Morrison could be blunt when she had to be but, alongside this, Williams paints a picture of her as a fiercely protective editor, chasing blurbs and championing her projects with passion, tenacity and a moving sense of urgency, “scared that the world would fall away before somebody put together a thing that got close to the way we really are”. In addition, Williams highlights her convivial and collaborative approach, which led to the development of close friendships with a few of her authors including, famously, Angela Davis, who lived with Morrison and her sons for a time while they worked on her autobiography. It is astonishing to consider that at the same time as doing all this Morrison was also busy raising two sons and writing her own novels, frequently leveraging her literary status in service of her editorial campaigns. Williams includes references to a 1978 interview in which Morrison hinted at how exhausting this was: “I want to stop writing around the edges of the day … in the automobile and places like that.”
Which makes it even more astonishing to consider how little has changed since she fought this fight. According to Dan Sinykin, writing in Literary Hub in October 2023: “In 1971, when Morrison became a trade editor, about 95% of the fiction published by the big commercial houses was by white authors. By 2018, that number only dropped to 89%.” In August 2024, Alexandra Alter and Elizabeth Harris pointed out in the New York Times that following the hiring of “a small but influential group” of black female editors in 2020, many had “lost their jobs or quit the business entirely … [leading] some … to question publishers’ commitment to racial inclusion”.
In the UK the position is hardly any better.

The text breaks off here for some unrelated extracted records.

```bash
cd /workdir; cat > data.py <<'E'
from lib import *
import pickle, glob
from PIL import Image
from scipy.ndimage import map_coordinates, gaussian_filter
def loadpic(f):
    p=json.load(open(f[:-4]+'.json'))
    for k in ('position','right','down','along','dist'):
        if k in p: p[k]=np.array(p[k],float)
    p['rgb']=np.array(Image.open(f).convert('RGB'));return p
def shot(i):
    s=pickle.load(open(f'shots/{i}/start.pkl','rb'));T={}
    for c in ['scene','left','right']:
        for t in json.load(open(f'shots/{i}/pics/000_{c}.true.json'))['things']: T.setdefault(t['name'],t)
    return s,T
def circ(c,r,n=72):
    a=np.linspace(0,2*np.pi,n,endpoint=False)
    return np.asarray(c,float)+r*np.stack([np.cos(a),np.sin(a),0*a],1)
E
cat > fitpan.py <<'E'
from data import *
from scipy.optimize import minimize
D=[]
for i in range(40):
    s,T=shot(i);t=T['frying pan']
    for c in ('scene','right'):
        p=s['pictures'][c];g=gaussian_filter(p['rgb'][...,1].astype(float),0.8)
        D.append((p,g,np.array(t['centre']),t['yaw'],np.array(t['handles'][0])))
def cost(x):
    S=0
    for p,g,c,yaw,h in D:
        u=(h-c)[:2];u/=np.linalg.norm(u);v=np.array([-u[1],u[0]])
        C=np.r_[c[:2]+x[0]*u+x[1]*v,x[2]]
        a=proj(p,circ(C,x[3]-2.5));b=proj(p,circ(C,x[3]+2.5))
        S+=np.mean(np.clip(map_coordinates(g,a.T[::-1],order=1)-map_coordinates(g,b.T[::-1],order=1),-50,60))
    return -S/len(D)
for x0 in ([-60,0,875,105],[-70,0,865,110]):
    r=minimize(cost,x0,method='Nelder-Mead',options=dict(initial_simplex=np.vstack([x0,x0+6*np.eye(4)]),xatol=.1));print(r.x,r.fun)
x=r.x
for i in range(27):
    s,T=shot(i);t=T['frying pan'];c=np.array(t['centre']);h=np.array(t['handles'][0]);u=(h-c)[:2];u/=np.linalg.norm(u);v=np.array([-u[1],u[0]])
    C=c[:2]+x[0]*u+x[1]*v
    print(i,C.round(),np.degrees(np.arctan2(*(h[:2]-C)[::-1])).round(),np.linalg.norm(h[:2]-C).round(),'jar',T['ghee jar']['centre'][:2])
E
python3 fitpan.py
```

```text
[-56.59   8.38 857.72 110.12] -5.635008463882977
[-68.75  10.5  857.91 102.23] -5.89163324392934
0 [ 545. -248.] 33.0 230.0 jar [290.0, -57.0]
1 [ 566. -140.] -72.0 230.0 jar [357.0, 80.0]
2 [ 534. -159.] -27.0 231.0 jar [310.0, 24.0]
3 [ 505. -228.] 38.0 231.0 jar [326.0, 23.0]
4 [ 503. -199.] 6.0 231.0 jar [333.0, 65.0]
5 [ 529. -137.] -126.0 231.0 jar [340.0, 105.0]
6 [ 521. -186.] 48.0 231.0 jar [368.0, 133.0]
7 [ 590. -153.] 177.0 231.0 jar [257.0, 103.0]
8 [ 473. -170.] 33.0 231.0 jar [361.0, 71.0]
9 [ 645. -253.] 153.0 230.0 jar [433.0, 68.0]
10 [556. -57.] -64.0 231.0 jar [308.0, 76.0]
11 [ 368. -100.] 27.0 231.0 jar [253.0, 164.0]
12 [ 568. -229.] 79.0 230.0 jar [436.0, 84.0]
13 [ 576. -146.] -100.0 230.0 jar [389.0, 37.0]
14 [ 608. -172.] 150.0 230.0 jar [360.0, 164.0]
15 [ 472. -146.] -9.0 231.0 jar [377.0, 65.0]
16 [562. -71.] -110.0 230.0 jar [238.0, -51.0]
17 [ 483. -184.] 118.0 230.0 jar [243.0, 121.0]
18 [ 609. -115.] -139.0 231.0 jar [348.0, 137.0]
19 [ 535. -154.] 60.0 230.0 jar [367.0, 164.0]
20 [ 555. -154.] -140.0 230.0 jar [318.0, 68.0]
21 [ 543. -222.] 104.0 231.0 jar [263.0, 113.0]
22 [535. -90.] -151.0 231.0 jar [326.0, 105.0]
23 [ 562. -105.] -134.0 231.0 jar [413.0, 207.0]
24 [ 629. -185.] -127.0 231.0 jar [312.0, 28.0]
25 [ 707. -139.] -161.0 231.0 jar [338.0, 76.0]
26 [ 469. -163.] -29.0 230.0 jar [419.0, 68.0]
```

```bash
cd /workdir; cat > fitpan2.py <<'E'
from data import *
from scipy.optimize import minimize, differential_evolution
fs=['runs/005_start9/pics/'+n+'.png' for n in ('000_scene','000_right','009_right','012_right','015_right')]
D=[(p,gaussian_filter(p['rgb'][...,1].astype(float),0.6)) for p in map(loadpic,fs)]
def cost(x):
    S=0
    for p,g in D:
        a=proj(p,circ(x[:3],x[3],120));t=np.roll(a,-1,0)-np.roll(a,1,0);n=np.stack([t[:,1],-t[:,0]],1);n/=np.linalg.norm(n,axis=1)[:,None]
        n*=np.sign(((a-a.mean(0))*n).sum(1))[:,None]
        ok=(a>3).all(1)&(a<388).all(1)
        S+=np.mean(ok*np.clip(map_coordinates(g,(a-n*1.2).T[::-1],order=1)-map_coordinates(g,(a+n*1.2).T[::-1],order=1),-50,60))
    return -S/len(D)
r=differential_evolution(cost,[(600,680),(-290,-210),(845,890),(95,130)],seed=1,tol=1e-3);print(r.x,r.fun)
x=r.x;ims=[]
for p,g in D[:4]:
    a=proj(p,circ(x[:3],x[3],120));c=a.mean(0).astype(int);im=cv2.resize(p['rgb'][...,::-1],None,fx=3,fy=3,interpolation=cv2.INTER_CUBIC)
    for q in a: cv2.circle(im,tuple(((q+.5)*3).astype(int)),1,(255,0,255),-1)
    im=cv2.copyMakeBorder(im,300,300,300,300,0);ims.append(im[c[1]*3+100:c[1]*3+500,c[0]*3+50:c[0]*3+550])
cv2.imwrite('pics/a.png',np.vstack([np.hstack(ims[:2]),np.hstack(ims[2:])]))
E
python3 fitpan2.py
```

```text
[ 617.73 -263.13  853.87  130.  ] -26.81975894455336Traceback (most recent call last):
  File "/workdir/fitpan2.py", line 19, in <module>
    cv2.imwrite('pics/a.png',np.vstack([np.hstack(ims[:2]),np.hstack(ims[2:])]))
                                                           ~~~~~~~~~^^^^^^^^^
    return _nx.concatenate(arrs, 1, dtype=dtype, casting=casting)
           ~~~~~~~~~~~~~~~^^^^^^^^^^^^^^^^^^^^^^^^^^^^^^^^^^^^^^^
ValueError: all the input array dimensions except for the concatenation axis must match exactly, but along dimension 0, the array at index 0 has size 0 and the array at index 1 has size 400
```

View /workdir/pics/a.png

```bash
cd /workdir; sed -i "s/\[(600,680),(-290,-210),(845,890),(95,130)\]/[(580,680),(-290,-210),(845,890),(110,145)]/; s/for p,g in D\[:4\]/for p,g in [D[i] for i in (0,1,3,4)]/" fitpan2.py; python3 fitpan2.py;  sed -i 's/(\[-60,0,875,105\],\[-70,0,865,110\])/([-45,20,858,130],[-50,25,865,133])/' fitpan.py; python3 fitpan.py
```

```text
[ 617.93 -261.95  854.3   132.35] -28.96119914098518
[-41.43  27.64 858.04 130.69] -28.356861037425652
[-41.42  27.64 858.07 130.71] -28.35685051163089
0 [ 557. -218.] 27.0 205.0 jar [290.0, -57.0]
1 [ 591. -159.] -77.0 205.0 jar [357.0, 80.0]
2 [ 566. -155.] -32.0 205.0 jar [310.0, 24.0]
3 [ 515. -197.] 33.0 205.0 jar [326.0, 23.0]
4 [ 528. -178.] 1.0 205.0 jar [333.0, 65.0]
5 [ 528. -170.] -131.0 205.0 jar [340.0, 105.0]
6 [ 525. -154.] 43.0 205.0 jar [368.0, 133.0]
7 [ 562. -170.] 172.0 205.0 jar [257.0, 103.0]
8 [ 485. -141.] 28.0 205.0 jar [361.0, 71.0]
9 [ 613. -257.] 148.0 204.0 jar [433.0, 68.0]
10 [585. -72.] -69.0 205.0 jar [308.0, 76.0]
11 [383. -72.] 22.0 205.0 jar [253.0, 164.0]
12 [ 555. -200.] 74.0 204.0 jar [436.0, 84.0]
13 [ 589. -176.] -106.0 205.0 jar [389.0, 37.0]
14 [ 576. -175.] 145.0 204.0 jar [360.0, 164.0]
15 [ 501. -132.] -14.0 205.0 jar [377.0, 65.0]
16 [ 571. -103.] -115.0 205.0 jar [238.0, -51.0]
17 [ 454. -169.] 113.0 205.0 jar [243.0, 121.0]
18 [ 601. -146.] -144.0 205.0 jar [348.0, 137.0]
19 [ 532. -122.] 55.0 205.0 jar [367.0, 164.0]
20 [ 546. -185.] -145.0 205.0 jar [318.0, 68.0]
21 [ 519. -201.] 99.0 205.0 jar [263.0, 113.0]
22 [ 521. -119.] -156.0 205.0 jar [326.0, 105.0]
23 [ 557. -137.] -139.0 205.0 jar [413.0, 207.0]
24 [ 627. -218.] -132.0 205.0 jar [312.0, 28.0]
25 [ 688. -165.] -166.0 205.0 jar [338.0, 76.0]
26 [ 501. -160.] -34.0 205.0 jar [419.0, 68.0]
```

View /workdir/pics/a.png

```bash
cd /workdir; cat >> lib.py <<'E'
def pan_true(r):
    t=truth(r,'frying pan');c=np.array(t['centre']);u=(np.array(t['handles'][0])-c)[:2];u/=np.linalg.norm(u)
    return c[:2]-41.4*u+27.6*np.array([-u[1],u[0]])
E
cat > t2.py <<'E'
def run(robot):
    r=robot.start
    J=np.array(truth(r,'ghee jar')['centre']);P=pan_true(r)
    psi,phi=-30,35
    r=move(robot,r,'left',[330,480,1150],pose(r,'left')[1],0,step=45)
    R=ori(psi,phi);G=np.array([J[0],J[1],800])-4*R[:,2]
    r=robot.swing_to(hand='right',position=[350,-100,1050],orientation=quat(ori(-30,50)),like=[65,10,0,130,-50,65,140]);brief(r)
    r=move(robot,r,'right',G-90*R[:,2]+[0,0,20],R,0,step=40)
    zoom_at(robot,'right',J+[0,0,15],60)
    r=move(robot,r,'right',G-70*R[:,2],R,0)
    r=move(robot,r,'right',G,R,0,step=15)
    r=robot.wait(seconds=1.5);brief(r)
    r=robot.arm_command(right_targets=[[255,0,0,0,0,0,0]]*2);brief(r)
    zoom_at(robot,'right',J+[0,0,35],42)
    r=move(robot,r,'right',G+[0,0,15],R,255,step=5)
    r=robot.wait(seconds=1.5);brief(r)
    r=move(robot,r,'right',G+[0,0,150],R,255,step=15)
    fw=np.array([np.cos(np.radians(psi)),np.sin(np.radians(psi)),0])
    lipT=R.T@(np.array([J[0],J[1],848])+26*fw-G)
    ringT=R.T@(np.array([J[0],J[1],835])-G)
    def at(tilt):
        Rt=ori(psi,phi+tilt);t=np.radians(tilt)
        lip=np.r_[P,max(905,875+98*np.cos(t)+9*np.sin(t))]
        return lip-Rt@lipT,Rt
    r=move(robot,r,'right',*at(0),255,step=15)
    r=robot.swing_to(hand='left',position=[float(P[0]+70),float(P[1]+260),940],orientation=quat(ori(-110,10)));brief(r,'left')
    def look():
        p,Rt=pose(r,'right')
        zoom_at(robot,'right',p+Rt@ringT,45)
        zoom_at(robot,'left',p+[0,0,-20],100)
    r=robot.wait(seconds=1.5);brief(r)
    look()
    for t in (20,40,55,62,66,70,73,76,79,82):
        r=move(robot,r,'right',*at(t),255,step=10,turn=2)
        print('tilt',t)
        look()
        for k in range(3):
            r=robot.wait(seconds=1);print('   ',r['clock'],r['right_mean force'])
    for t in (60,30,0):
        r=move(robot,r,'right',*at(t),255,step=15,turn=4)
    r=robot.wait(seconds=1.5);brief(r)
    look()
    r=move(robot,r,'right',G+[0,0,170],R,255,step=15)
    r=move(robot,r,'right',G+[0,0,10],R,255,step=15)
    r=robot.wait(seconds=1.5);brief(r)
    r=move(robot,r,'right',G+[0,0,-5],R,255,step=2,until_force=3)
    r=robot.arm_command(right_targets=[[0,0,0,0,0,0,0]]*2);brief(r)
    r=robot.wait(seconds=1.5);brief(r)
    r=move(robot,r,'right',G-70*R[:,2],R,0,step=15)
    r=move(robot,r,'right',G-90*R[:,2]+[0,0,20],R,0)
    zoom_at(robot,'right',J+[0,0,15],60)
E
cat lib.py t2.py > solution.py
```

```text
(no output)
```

The fight is still necessary, and still exhausting. However, Williams’s book is a timely reminder of the need for an inward-looking response, and of the joy to be discovered along the way. Perhaps unsurprisingly, it is best when it is penetrated by Morrison’s own voice, in the form of excerpts from her correspondence. Here, for example, is Toni attempting to persuade Bill Cosby (with his reputation as yet untarnished) to write an introduction for The Black Book: “Let me just say … I want to publish books about us – black people – that will make some sense – to give joy, to pass on some grandeur to all those black children (born and unborn) who need to get to the horizon with something under their arms besides Dick and Jane and The Rise and Fall of the Roman Empire.” At the time she wrote those lines, I was one of those black children, and I am grateful that the books she published did exactly that. The same spirit of gratitude permeates Williams’s scholarly, informative and highly readable book.